Por vezes não senti-me mulher.
A mediocridade humana jamais interessou-me.
Minha obsessão pelo passado já causou-me insônias.
Responsável por desencadear  descontentamentos  com o presente, essa obsessão não fez de mim um ser igual.
Tortura-me vida afora...
Rejeitei o estilo de vida submetido por seus ancestrais, a forma aderida por eles  para alcançar o topo da montanha “vida” jamais será a minha. O rejeitei para desfrutar da felicidade, quase inatingível, porém real para os corajosos a desbravar a montanha.
Não me engano mais. E nem você o fará.
Sua formação é a de um falsário.E a minha, correndo o risco de rotularem “inútil”, possui honestidade.
A mim ninguém poderá comprar, auferir fantásticas vantagens.
Reticências perseguiram minhas frases...
Sobre elas jamais proferi uma palavra.
Não sinto-me parte dessa massificação caótica dos dias atuais.
E agradeço por isso.
Esses uniformes não me cabem, essas máscaras não me agradam e não me sofismarão.
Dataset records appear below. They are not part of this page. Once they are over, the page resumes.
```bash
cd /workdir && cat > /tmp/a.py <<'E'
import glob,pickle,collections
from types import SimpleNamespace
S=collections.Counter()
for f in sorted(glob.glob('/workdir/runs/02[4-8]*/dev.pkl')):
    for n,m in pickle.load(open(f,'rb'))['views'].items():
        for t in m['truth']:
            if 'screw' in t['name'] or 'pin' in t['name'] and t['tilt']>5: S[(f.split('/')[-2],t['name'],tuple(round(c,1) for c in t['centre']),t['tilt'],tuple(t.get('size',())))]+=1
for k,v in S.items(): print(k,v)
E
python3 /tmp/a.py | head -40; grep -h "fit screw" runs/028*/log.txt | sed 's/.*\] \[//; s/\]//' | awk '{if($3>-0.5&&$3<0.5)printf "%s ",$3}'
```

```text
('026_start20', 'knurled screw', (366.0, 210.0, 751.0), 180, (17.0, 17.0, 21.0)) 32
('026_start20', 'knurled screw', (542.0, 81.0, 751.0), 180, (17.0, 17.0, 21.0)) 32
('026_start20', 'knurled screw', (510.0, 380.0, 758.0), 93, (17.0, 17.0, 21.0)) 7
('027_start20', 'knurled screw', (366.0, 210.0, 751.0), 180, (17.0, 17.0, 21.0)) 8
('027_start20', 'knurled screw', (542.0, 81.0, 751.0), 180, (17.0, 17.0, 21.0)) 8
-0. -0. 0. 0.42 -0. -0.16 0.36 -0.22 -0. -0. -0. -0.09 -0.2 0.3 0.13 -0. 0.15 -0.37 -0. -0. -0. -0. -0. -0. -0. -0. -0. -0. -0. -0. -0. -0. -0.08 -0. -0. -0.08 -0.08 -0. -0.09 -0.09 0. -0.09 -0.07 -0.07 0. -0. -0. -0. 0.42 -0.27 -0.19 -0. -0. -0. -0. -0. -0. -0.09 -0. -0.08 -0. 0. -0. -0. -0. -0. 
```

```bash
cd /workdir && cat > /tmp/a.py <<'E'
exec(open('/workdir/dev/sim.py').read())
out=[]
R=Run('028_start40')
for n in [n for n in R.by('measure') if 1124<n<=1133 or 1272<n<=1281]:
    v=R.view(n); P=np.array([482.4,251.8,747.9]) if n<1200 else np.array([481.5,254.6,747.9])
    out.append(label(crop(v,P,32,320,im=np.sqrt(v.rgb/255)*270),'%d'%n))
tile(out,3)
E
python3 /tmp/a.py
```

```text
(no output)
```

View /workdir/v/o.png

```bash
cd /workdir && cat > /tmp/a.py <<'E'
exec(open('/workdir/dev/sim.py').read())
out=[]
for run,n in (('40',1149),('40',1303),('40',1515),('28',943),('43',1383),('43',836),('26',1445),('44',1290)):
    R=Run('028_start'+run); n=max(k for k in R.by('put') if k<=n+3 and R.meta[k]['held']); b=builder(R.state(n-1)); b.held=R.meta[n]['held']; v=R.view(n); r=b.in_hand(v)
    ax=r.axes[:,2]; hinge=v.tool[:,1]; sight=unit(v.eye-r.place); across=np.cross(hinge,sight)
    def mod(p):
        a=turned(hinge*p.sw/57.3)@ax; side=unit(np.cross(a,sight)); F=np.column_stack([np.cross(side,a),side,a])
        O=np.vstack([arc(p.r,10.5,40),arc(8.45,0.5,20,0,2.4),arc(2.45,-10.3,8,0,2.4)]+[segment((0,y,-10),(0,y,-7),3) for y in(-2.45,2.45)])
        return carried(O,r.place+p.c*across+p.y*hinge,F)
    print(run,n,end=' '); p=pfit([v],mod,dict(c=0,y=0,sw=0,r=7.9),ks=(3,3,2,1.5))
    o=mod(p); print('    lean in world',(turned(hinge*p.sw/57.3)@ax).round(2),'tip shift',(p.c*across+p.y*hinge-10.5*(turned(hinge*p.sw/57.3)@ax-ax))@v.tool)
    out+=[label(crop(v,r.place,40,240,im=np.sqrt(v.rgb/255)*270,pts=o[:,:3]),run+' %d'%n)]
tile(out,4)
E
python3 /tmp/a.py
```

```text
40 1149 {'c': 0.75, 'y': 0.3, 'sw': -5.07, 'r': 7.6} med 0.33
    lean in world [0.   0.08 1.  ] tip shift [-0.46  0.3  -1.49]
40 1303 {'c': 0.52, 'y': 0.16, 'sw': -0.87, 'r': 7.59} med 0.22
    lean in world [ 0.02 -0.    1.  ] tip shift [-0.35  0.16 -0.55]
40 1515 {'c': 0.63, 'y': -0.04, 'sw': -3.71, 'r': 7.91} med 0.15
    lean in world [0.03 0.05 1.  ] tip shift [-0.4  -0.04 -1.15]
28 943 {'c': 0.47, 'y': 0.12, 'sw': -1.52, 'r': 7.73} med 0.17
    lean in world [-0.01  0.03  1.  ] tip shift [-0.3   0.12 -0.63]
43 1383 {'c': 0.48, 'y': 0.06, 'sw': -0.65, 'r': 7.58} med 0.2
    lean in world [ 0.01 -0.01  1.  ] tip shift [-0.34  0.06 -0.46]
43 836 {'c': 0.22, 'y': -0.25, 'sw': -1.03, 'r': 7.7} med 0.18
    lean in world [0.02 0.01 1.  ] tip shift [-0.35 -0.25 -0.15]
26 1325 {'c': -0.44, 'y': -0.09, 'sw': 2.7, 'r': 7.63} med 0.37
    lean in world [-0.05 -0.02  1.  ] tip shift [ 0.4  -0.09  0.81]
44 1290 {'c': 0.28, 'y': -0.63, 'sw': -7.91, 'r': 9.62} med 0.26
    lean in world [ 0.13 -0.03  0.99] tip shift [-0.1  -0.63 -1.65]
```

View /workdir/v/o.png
Persiga sua forjada felicidade ilusória, fabulação do poder do dinheiro que muitos corrompe.
Rebelem novamente sua ganância de origem inexplicável.
Saiam detrás da cortina de fumaça, tecida por si mesmos.
Congratulações! Senhores bem-sucedidos, seu rebanho morre de fome e suas roupas são do mais fino pano.
Eu honrarei a herança denominada “vida”.
Olharei para o lado e lutarei contra o vazio humano.
Paradoxo, não sinto-me mulher, nem homem, paraíso ou inferno...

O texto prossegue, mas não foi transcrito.